NOW, THEREFORE, for and in consideration of the above premises and other good and valuable consideration, the receipt and sufficiency of which is hereby acknowledged by the parties hereto, the parties hereto hereby covenant and agree as follows:
SECTION 1. Definitions. Unless otherwise specifically defined herein, each term used herein (and in the recitals above) which is defined in the Intercreditor Agreement shall have the meaning assigned to such term in the Intercreditor Agreement. Each reference to hereof, hereunder, herein, and hereby and each other similar reference and each reference to this Agreement and each other similar reference contained in the Intercreditor Agreement shall from and after the date hereof refer to the Intercreditor Agreement as amended hereby.
SECTION 2. Amendment to Intercreditor Agreement. The following definition in Section 1.01(c) of the Intercreditor Agreement is hereby amended so that it reads, in its entirety, as follows:
Maximum ABL Facility Amount means the greatest of (i) a principal amount of $220,000,000, (ii) an amount equal to the Intercreditor Borrowing Base at the time the applicable ABL Debt Obligations were incurred and (iii) an amount equal to the aggregate principal amount of all Qualifying ABL Debt.

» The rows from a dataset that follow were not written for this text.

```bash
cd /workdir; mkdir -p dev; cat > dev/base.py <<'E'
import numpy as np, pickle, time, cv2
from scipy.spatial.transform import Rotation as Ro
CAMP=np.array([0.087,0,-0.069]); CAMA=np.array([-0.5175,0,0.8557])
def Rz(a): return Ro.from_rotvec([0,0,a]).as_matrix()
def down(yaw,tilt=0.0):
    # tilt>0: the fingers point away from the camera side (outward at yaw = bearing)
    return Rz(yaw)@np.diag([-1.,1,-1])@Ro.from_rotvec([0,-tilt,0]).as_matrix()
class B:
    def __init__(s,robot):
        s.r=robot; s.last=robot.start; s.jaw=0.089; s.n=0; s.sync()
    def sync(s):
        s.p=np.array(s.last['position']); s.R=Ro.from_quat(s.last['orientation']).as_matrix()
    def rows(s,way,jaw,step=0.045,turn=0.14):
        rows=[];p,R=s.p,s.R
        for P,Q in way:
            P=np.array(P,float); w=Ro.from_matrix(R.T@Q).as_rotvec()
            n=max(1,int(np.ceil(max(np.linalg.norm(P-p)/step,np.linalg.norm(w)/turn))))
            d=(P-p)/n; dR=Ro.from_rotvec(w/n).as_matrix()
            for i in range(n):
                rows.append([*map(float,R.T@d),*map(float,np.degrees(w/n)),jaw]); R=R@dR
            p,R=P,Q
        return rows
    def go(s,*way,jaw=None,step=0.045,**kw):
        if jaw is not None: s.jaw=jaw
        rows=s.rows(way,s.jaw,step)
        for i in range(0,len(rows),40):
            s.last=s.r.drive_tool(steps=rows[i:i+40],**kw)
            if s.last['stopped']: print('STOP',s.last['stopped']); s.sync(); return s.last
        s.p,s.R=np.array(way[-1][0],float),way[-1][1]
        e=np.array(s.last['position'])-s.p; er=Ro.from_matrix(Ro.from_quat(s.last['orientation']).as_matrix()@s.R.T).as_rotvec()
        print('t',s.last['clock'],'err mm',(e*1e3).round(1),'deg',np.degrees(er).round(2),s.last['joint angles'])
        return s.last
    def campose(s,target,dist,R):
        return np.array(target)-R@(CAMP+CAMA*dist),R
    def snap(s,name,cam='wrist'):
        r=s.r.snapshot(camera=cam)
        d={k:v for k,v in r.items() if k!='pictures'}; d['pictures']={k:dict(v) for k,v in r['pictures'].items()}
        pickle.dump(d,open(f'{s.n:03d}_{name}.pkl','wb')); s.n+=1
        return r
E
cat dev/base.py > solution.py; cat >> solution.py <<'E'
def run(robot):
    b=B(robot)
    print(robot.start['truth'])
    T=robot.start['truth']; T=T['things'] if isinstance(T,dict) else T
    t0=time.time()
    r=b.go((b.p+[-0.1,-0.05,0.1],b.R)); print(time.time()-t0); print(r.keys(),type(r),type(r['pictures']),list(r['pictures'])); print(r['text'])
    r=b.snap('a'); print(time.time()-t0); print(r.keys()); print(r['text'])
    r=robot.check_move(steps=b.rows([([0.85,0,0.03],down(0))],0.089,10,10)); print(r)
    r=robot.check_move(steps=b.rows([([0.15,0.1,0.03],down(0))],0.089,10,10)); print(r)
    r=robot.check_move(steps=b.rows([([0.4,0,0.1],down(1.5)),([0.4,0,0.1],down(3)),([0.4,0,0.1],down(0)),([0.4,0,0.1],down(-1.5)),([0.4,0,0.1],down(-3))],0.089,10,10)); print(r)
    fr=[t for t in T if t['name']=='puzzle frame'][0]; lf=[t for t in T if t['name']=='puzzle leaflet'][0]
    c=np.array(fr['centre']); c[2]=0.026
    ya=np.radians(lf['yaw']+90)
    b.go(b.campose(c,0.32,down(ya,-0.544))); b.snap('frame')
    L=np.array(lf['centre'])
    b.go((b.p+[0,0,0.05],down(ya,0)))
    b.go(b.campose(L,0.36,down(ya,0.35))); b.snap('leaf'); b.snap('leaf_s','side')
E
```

SECTION 3. Condition Precedent. This Agreement shall become effective only upon the satisfaction of the following condition precedent:
(a) the ABL Agents receipt of this Agreement duly executed by each of (i) the ABL Agent, (ii) the Term Loan Agent, and (iii) the Borrower.
SECTION 4. Miscellaneous Terms.
(a) Effect of Agreement. Except as set forth expressly hereinabove, all terms of the Intercreditor Agreement shall be and remain in full force and effect, and shall constitute the legal and binding obligation of each party thereto, enforceable against such party in accordance with their respective terms.
(a) Counterparts. This Agreement may be executed in counterparts, each of which shall constitute an original but all of which when taken together shall constitute a single contract. Delivery of an executed signature page to this Agreement by facsimile transmission (or other electronic transmission) shall be as effective as delivery of a manually signed counterpart of this Agreement.
(b) Recitals Incorporated Herein. The preamble and the recitals to this Agreement are hereby incorporated herein by this reference.
(c) Section References. Section titles and references used in this Agreement shall be without substantive meaning or content of any kind whatsoever and are not a part of the agreements among the parties hereto evidenced hereby.
(d) Governing Law. This Agreement shall be construed in accordance with and governed by the laws of the State of New York.
(e) Severability. Any provision of this Agreement held to be invalid, illegal or unenforceable in any jurisdiction shall, as to such jurisdiction, be ineffective to the extent of such invalidity, illegality or unenforceability without affecting the validity, legality and enforceability of the remaining provisions hereof; and the invalidity of a particular provision in a particular jurisdiction shall not invalidate such provision in any other jurisdiction. The parties shall endeavor in good-faith negotiations to replace the invalid, illegal or unenforceable provisions with valid provisions the economic effect of which comes as close as possible to that of the invalid, illegal or unenforceable provisions.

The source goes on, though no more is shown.